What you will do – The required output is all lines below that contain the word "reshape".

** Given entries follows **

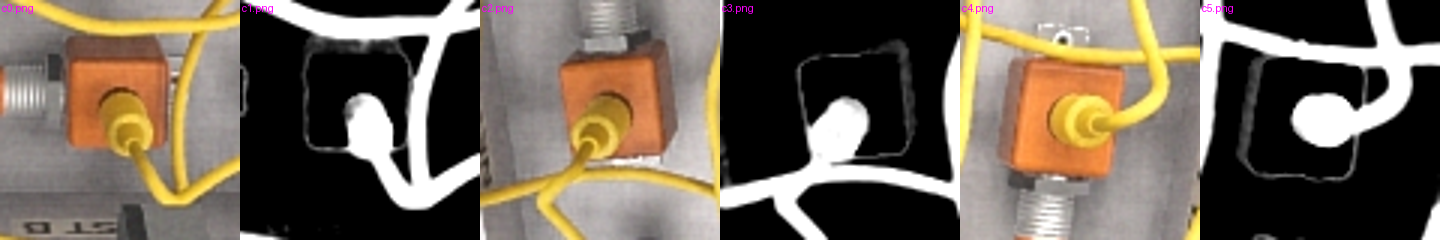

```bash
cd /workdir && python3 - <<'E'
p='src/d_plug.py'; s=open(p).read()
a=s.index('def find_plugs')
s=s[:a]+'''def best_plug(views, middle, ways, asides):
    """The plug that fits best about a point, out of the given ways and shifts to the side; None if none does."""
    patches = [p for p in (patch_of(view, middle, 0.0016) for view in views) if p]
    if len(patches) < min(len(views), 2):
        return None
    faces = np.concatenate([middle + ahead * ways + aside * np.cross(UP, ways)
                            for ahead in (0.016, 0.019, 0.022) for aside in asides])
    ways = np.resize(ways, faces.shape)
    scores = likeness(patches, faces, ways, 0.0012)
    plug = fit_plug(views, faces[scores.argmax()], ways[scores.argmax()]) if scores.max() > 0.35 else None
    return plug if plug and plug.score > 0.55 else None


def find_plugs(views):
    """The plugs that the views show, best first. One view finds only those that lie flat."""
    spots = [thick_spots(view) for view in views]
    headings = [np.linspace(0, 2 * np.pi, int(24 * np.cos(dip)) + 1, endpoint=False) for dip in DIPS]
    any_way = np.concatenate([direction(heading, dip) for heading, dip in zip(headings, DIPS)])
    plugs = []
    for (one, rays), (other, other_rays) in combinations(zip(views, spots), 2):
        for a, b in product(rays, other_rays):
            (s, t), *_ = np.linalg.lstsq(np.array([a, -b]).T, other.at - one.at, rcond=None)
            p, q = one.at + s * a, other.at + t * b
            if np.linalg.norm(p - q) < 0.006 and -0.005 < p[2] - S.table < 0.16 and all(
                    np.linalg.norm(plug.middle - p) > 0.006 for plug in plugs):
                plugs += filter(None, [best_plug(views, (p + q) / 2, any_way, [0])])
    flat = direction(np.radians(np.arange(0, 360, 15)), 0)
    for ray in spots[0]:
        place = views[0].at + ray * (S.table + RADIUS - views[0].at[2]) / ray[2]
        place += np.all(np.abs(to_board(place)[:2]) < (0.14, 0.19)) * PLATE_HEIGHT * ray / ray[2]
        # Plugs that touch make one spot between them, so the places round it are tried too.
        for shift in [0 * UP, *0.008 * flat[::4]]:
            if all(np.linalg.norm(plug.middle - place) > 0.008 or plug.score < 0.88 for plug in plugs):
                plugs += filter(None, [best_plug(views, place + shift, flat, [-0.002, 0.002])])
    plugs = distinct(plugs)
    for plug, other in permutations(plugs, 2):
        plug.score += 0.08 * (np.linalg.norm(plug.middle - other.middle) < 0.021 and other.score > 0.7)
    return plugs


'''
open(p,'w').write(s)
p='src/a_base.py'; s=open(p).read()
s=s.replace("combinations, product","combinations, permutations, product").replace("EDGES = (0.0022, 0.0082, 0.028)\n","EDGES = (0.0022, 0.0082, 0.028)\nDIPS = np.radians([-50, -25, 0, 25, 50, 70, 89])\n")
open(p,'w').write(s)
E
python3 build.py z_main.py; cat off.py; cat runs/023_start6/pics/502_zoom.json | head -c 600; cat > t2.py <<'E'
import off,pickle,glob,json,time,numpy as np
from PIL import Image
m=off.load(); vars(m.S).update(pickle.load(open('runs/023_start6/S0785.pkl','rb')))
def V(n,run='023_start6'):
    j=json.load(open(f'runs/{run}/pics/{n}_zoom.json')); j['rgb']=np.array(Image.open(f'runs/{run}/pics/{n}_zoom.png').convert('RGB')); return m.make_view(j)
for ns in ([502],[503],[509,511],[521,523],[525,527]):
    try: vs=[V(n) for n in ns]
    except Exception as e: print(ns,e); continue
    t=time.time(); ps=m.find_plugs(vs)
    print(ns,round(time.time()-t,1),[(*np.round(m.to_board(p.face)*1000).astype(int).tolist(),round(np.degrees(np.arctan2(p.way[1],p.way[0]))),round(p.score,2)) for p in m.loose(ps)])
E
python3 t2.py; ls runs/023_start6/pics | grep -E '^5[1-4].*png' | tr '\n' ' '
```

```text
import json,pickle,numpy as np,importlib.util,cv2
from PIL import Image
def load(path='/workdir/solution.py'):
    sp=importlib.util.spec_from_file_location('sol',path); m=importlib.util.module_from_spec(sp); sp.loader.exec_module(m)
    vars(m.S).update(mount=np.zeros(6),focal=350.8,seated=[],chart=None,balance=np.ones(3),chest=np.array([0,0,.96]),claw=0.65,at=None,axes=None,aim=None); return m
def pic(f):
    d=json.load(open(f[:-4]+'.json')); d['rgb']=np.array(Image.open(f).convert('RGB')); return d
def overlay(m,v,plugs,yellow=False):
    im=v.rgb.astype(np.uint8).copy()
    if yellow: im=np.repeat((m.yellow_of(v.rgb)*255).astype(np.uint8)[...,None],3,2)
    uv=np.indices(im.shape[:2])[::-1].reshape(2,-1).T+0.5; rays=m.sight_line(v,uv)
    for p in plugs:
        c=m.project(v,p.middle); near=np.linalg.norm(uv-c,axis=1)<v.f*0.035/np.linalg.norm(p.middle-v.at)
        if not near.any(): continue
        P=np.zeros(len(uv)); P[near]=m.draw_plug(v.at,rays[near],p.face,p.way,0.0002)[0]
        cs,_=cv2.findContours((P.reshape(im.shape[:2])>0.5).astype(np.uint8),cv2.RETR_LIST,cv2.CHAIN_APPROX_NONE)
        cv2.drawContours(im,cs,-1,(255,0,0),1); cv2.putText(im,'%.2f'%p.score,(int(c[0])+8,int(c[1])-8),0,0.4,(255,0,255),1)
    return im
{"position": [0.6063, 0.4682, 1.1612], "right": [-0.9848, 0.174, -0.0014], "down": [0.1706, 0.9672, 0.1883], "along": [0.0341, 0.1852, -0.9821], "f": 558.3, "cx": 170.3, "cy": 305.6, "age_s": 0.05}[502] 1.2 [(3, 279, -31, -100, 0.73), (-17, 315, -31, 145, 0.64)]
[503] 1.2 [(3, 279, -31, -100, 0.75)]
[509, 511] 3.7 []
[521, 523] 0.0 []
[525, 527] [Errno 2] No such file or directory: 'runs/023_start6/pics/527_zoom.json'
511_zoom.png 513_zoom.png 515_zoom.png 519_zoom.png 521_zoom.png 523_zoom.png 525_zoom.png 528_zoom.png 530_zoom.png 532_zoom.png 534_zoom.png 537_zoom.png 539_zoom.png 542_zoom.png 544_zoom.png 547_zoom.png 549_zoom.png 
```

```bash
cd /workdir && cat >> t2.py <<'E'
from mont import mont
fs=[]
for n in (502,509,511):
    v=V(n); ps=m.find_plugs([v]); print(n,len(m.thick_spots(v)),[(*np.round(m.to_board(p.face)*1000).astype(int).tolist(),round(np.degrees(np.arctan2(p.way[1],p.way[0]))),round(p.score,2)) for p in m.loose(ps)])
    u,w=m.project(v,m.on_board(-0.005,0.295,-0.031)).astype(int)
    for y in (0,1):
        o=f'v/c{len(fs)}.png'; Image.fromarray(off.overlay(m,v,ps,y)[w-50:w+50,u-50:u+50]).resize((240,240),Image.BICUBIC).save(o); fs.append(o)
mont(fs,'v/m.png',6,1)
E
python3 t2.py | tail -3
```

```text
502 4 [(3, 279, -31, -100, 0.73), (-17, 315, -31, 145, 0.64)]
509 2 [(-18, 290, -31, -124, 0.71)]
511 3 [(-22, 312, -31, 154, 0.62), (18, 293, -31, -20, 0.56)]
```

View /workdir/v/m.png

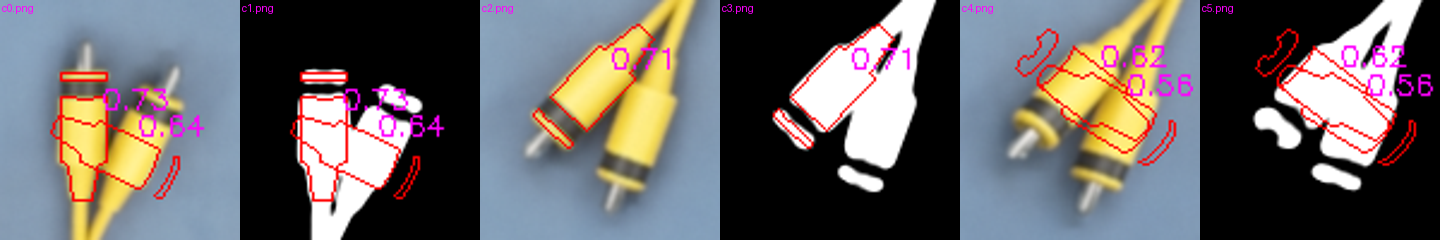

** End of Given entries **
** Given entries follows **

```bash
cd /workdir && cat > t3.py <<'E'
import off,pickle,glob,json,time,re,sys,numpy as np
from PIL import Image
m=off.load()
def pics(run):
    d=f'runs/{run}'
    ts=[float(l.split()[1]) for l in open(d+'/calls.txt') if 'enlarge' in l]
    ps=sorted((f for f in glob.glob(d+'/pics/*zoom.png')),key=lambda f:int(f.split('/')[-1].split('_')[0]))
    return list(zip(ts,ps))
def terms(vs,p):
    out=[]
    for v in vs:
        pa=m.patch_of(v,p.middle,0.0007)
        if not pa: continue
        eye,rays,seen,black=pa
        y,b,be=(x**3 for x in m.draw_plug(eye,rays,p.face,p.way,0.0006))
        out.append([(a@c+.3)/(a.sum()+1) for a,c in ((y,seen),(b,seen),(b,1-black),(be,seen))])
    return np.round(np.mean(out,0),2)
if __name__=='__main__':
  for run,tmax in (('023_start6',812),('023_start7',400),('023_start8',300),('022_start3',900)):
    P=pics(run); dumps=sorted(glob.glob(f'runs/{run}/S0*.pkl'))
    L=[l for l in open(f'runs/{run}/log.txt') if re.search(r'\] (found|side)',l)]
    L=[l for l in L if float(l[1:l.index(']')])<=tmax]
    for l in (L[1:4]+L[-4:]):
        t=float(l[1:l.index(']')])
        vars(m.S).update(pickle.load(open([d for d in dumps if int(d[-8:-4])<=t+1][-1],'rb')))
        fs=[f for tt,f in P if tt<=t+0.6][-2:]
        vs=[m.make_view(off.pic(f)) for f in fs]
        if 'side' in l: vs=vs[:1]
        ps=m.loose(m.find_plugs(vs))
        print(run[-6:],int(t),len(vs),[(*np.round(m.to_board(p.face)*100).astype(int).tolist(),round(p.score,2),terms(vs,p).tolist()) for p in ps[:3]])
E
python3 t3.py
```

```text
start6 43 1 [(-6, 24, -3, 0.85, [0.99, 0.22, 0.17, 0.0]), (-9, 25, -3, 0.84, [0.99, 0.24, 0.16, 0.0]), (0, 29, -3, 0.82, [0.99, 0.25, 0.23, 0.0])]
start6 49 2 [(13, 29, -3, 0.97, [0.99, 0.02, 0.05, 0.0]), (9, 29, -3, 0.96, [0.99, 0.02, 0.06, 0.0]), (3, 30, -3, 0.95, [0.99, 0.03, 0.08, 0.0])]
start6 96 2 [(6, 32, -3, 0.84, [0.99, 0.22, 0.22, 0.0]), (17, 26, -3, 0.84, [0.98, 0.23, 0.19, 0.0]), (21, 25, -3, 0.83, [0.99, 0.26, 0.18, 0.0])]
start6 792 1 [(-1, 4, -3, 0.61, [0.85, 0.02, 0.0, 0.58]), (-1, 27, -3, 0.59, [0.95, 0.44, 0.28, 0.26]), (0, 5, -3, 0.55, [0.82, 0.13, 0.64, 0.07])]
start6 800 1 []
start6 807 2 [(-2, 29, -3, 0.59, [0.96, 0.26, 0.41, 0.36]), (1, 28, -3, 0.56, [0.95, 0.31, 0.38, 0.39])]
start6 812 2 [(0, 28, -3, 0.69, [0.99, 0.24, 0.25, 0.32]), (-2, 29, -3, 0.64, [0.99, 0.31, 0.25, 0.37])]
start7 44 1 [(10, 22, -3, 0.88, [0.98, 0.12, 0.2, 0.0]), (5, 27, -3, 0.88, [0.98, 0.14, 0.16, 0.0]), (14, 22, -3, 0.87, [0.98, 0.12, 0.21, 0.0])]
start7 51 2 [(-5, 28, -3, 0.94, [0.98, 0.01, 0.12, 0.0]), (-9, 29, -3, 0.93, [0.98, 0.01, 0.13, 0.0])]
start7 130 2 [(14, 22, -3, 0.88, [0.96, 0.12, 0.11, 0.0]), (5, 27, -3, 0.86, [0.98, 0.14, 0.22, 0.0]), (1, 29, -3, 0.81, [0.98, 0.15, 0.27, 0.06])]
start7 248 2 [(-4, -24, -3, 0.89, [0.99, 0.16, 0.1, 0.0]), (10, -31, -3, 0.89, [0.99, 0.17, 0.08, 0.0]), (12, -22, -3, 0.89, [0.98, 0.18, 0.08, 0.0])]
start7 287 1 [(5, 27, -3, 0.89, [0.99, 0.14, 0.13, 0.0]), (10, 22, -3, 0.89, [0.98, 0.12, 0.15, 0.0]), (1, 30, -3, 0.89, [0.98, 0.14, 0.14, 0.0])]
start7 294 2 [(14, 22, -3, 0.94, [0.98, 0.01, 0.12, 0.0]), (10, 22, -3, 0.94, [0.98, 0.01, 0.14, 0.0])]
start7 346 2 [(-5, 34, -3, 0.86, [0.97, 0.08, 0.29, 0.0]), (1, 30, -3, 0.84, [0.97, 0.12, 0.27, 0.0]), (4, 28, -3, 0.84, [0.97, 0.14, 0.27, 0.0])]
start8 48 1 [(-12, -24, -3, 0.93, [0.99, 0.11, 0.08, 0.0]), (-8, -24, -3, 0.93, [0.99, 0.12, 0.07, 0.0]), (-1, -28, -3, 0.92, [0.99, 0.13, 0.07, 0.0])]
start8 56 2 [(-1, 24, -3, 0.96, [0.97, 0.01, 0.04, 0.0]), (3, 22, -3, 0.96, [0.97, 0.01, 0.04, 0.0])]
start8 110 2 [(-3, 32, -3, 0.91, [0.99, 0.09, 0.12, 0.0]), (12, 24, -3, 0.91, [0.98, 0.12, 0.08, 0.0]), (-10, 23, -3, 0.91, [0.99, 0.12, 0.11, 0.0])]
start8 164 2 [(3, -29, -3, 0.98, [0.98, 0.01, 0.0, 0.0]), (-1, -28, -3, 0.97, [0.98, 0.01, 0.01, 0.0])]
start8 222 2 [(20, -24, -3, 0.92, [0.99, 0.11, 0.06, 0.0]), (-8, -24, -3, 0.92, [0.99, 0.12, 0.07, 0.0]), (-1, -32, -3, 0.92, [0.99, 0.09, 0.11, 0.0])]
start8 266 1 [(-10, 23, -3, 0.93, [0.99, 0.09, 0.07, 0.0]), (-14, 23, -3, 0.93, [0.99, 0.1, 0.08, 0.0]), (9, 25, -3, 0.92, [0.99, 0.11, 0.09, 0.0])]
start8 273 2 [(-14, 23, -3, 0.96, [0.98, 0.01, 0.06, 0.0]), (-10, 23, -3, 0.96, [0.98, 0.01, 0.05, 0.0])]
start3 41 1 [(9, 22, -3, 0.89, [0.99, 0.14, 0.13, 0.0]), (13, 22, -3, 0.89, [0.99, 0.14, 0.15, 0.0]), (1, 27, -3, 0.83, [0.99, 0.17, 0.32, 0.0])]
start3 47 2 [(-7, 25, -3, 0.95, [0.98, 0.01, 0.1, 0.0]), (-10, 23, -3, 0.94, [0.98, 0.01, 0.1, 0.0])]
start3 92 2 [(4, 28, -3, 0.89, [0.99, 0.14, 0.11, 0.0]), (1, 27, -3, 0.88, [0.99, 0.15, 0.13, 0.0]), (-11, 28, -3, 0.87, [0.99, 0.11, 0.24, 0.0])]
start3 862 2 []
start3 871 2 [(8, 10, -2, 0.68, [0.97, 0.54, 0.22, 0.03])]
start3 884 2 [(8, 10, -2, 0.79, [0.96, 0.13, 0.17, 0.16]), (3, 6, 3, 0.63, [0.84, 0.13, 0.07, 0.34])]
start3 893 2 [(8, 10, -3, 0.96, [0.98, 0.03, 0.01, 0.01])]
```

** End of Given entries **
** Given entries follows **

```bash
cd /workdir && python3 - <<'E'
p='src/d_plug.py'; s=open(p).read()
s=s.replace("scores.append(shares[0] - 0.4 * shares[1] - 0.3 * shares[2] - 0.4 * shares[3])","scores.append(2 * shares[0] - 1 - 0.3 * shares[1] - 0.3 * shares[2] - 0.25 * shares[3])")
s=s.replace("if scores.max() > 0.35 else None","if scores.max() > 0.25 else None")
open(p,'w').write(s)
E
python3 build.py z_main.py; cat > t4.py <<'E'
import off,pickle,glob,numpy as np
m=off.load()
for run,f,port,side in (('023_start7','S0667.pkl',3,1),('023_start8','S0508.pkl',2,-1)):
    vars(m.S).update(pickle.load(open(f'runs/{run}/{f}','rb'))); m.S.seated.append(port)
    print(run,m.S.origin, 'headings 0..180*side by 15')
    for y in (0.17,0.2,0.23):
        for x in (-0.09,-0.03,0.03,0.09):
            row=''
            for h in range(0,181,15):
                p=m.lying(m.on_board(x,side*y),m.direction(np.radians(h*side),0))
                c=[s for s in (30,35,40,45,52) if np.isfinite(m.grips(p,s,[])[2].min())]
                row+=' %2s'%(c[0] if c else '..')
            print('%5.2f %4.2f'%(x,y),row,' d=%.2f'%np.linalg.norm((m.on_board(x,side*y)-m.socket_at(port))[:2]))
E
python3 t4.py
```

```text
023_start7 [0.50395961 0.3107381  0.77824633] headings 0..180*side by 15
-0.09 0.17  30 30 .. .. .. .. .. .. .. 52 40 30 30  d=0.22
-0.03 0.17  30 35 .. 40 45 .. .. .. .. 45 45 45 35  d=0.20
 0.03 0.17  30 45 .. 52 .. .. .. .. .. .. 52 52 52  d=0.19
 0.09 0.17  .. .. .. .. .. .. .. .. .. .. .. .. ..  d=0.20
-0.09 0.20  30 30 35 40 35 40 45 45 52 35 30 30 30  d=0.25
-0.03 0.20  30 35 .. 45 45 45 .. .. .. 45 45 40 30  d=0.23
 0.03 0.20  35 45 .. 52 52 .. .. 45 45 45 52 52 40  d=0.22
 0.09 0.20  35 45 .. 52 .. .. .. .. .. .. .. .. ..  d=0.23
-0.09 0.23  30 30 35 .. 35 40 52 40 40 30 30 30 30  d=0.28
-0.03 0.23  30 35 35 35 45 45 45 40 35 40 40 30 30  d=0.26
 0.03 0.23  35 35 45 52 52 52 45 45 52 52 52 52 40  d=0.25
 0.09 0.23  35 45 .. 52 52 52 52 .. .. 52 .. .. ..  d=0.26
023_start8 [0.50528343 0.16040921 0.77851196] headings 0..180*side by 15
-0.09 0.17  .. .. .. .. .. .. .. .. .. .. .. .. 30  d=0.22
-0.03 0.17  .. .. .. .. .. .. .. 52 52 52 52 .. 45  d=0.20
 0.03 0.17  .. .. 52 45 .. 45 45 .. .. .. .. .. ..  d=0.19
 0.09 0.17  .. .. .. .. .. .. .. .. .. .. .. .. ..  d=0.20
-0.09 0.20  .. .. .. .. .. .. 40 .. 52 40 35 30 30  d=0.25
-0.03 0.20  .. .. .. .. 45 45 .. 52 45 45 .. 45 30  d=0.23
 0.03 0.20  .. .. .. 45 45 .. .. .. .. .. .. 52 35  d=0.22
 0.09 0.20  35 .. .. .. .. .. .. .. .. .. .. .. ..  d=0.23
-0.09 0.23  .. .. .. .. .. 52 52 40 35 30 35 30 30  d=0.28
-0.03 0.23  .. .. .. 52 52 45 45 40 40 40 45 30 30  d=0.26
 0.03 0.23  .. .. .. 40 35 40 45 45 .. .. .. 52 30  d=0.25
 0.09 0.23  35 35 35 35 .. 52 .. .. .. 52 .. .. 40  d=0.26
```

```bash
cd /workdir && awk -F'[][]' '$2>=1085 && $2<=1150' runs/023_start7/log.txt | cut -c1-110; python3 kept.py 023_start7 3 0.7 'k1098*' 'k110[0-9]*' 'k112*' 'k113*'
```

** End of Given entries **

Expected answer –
    uv=np.indices(im.shape[:2])[::-1].reshape(2,-1).T+0.5; rays=m.sight_line(v,uv)
        cs,_=cv2.findContours((P.reshape(im.shape[:2])>0.5).astype(np.uint8),cv2.RETR_LIST,cv2.CHAIN_APPROX_NONE)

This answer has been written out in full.